A Backstage Pass to the Super Bowl of Taxidermy

This year, hundreds of competitors gathered together for the World Taxidermy Championships.

The World Taxidermy & Fish Carving Championships is the Super Bowl of mammalian makeovers and avian artistry.

The annual extravaganza draws the the best taxidermists from throughout the world, every one of them eager to prove their dead animal is the most lifelike. This year's event saw artists---and they are artists---from 47 states and 14 countries descend on Springfield, Missouri, with everything from rainbow trout to Bigfoot.

Yes, Bigfoot.

All told, over 500 creatures filled the convention center, and Norwegian photographer Helge Skodvin was there to take it all in. He had no shortage of materials---beyond the competitors, there were 145 booths brimming with the latest innovations of their craft including urethane body parts and glass eyes. But Skodvin focused on the creatures and their creators coming and going. Seeing a bighorn sheep getting fluffed with a leaf blower or a cheetah having its whiskers combed in a parking lot provides a surreal break to the realism taxidermists strive to portray.

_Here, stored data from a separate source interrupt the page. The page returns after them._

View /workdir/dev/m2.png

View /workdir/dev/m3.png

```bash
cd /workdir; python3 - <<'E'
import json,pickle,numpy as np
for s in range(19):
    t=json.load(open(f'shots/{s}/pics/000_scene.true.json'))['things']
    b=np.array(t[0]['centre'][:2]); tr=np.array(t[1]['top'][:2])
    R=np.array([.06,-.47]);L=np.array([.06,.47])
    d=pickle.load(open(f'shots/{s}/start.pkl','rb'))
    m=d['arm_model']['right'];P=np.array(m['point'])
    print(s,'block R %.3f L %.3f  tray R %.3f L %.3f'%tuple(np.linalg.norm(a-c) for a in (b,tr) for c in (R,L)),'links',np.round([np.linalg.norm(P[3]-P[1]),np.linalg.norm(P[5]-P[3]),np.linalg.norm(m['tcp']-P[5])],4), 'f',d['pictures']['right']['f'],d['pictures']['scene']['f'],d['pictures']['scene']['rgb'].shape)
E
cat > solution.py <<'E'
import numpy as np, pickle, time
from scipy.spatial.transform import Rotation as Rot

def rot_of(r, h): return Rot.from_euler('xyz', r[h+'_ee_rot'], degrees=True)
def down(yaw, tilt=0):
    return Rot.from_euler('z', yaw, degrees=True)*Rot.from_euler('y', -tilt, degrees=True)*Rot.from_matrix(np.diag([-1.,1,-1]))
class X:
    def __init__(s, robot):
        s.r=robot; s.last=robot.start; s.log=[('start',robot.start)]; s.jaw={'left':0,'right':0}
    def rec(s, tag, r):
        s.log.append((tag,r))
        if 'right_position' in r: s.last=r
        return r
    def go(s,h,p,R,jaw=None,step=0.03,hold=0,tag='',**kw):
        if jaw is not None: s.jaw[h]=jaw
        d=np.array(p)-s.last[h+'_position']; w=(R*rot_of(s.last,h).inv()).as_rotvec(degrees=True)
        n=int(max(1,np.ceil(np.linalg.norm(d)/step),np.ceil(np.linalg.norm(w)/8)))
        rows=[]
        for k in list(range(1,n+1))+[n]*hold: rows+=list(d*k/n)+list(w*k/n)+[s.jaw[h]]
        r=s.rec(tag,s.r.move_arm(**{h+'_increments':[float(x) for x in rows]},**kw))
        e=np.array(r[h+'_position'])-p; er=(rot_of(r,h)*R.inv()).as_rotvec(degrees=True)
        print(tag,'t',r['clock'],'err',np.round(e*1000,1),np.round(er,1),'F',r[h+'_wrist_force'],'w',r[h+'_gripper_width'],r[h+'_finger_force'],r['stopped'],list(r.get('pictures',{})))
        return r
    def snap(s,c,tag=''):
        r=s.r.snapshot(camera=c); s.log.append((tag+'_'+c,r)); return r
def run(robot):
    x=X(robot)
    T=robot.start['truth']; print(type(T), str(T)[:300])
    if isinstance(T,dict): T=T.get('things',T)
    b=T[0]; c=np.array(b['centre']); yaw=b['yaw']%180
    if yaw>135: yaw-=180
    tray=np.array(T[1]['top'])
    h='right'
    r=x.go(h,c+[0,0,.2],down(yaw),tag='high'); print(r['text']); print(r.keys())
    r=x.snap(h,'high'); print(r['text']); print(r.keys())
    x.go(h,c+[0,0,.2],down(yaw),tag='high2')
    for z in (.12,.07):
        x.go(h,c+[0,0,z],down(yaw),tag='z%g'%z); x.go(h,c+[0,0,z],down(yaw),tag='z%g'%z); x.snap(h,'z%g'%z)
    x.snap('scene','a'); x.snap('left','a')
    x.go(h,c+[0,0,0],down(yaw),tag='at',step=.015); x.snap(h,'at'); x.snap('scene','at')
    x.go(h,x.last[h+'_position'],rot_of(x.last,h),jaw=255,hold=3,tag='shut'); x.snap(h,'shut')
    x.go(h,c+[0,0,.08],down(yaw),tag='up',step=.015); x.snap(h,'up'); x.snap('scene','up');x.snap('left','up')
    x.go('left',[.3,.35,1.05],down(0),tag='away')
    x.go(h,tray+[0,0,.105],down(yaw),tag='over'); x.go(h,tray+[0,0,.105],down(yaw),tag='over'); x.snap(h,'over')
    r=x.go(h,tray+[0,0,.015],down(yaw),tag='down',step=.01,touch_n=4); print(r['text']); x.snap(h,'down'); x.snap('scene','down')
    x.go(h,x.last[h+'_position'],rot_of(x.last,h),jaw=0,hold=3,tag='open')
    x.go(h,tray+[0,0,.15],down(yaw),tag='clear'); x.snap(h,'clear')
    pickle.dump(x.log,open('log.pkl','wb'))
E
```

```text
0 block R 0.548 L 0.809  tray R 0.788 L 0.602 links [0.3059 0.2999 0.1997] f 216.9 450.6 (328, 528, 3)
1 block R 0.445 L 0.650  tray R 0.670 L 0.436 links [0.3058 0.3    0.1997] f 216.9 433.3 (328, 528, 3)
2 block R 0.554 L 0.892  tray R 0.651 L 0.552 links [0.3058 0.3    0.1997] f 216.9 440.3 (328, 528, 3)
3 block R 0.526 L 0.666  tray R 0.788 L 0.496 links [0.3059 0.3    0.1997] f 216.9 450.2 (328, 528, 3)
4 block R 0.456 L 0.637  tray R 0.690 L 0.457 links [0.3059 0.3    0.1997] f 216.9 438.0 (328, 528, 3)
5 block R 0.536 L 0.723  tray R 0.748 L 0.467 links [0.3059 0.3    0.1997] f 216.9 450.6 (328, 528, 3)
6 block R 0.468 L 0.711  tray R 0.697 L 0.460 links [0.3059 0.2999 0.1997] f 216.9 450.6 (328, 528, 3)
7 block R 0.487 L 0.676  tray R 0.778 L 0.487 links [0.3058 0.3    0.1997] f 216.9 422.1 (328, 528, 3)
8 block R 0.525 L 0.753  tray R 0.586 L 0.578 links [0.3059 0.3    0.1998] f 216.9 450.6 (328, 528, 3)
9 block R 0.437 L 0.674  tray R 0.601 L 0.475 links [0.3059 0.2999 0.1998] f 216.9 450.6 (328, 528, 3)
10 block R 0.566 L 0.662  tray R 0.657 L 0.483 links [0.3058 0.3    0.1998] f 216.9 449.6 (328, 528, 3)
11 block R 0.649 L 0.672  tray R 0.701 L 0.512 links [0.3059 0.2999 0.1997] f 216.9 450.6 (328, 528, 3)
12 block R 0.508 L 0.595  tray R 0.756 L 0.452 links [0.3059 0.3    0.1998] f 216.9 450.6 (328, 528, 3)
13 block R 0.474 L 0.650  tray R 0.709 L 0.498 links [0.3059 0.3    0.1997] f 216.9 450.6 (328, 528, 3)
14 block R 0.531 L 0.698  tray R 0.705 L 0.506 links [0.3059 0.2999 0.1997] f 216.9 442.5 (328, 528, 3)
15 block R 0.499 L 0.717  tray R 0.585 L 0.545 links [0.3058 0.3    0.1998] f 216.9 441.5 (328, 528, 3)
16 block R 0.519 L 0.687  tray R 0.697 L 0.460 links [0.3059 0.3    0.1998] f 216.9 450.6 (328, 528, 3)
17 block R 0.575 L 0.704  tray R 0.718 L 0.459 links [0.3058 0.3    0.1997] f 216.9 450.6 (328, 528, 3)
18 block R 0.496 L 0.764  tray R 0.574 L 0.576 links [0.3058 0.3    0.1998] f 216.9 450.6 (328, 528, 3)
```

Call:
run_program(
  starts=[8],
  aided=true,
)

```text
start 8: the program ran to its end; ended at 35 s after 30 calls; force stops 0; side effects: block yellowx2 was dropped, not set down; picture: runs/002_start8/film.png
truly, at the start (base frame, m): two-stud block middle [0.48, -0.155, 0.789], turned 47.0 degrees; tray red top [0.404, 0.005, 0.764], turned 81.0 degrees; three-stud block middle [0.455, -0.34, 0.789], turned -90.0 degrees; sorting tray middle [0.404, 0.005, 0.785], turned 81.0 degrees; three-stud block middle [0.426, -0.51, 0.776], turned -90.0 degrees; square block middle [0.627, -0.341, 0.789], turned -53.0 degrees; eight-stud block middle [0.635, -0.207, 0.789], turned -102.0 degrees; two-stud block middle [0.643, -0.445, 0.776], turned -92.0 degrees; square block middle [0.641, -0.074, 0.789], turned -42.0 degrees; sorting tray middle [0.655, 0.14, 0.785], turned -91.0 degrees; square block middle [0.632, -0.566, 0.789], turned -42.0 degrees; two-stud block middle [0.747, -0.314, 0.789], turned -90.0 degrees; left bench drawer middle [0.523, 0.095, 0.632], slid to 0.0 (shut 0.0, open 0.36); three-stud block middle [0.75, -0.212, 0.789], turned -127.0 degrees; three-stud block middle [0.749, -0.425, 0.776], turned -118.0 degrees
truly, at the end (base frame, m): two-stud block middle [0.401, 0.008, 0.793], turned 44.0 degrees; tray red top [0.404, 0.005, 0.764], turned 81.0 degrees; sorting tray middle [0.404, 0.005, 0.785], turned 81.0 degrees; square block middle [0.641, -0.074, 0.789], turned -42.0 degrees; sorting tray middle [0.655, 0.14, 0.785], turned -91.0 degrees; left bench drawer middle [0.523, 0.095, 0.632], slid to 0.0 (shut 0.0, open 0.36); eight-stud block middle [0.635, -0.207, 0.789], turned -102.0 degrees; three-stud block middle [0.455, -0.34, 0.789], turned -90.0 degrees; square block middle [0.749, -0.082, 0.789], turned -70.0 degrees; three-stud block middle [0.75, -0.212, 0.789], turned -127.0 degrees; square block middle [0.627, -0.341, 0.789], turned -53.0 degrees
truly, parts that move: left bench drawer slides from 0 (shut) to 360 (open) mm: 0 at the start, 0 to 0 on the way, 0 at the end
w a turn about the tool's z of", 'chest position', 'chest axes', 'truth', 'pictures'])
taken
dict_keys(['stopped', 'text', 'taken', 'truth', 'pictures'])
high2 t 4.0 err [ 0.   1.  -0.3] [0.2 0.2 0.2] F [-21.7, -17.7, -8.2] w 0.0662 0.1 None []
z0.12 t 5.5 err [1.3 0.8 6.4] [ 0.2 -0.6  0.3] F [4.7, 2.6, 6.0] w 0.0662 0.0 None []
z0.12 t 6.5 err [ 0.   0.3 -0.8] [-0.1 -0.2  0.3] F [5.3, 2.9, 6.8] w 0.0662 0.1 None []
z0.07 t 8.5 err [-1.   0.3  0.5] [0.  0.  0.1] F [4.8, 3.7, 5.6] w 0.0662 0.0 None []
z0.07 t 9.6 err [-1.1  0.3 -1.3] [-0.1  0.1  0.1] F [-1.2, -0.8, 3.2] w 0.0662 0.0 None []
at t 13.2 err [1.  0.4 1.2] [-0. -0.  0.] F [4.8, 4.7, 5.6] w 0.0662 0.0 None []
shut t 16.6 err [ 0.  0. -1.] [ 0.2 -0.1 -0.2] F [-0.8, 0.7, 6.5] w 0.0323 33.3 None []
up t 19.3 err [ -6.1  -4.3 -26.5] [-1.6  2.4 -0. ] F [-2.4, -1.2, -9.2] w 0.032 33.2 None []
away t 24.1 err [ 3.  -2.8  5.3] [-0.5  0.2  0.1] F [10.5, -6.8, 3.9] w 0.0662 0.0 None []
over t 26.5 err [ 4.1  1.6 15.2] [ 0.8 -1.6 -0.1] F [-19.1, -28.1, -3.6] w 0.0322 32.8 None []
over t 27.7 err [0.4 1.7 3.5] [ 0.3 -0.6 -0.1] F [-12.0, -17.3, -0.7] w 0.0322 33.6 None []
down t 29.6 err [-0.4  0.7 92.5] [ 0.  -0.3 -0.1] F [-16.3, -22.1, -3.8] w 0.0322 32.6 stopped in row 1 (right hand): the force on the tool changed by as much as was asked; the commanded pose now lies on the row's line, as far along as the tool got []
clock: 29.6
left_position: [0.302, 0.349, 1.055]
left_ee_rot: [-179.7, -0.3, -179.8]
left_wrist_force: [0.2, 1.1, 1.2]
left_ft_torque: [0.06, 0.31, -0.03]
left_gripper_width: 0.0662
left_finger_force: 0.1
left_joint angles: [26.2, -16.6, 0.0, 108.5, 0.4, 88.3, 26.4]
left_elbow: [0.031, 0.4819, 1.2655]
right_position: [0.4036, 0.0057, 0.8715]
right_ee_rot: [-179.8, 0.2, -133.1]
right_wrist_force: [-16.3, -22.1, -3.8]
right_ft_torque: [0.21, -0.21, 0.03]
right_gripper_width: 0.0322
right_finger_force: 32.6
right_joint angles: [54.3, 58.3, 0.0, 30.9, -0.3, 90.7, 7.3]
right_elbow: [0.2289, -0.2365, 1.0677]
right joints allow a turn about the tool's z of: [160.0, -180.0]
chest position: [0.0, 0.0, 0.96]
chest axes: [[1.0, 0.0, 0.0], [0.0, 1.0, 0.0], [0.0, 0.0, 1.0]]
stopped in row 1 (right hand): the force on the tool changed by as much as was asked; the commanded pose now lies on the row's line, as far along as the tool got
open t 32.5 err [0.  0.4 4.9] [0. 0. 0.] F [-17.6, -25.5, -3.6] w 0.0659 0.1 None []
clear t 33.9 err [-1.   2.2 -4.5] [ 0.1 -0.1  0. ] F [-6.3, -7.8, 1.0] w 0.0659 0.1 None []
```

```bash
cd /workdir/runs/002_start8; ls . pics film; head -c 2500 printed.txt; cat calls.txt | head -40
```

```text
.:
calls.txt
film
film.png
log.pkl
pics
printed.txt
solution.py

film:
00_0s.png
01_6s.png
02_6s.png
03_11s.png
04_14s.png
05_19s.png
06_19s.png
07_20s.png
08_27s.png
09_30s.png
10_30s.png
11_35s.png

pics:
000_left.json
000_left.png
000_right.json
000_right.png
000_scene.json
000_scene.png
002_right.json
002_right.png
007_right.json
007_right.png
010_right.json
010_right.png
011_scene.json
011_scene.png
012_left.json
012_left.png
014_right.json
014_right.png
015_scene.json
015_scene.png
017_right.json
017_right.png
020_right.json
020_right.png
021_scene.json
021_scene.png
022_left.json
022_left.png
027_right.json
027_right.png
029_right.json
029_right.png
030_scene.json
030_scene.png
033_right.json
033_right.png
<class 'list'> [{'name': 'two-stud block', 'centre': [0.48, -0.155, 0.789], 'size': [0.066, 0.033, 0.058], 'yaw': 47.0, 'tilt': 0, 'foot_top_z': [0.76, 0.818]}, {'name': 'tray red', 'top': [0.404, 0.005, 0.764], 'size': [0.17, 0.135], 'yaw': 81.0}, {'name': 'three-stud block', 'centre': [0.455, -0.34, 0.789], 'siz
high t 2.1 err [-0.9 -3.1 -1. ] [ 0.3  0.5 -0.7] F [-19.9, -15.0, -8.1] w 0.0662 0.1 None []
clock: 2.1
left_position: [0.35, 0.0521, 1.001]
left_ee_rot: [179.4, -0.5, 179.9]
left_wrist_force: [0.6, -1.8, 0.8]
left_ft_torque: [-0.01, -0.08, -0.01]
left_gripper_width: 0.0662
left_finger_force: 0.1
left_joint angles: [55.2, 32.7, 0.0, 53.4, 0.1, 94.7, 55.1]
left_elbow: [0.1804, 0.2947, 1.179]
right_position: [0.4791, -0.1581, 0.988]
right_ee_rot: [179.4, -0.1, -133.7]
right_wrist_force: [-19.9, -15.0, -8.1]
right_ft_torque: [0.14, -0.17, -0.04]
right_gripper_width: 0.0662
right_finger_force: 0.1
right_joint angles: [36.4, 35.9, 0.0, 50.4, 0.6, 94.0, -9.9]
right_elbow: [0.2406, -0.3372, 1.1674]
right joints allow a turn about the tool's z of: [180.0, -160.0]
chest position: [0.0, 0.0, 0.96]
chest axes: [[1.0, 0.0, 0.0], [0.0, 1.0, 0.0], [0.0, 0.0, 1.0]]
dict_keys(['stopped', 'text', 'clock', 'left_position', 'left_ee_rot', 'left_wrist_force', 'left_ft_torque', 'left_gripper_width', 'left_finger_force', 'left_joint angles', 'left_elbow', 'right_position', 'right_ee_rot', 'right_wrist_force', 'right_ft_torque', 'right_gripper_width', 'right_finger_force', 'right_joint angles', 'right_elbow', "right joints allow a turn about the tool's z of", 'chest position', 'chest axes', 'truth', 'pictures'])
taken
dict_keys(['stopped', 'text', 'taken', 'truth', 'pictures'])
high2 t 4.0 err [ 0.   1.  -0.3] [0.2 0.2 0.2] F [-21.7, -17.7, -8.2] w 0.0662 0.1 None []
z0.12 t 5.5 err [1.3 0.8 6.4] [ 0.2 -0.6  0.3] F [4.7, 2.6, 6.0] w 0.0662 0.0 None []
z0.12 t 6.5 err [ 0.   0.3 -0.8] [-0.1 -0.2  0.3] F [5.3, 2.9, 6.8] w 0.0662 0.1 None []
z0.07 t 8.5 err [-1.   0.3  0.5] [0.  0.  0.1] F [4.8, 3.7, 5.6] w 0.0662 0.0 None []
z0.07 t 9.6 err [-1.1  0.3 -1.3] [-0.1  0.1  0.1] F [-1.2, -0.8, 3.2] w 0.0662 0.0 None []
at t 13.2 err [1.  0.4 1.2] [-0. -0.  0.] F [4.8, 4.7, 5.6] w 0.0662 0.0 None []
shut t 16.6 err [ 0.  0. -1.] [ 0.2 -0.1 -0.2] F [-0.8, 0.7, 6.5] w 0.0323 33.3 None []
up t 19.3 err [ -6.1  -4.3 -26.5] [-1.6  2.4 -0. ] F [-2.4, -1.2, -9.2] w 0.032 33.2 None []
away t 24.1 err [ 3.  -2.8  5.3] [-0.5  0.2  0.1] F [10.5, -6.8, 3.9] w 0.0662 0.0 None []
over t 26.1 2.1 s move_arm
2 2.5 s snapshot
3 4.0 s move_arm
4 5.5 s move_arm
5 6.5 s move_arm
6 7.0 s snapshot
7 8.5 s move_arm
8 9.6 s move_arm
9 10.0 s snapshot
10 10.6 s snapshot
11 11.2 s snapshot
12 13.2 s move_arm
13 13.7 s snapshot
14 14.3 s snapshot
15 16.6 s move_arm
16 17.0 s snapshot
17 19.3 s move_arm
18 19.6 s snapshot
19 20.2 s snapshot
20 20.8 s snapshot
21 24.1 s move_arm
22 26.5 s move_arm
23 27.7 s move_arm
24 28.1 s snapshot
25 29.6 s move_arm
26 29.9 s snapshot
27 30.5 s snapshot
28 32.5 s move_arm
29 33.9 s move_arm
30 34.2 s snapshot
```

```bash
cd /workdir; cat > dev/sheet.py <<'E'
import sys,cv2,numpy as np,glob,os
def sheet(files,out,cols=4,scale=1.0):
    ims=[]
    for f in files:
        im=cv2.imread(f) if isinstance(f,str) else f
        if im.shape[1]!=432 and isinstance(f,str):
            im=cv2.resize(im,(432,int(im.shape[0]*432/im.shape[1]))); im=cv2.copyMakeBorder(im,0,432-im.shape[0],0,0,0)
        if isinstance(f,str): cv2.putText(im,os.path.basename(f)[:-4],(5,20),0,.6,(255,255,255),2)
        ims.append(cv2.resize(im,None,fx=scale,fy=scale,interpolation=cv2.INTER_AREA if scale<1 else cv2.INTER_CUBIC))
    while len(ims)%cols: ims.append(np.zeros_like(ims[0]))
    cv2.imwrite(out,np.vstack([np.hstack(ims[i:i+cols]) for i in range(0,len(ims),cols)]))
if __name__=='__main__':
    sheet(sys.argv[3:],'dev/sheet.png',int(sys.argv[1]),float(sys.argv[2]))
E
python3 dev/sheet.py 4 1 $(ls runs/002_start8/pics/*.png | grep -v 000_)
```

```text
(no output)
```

“I like to see the animals completely out of their element," Skodvin says. "They look totally lost and vulnerable."

Helge Skodvin/Moment/INSTITUTE

Animals are judged on their lifelike quality and accurate, dramatic poses (two pheasants forever caught in a mid-air squabble took best in show---along with $1,000 and bragging rights), but there's something creepy about it that intrigued Skodvin. "With taxidermy, there’s so many layers behind the images," he says. "Here’s a lion that’s been shot and stuffed and put on display. Is it nature? Is it culture? It’s fascinating."

Skodvin's series is equal parts macabre and comical. There's a tender intimacy in how contestants care for their creations, gently posing and preening them. But the magnificent lions frozen in place are reduced to a shadow of their once untamed life. One display left a particularly deep impression on the photographer: three mountain goats arranged in a group, with two lying down and the third standing nearby. Alongside the piece was a photograph of what appeared to be the same animals, in the same positions. "I thought, 'Wow, did someone shoot this picture and then shoot these three animals?'" he says. "That was disturbing."

The dichotomy is what keeps Skodvin interested in his unusual wildlife photography. Despite his mixed feelings, he says events like the World Taxidermy Championships exposed him to a culture that he's come to appreciate. "It was really good fun," he says. "You might think maybe they’re strange or morbid people, but they’re really very nice."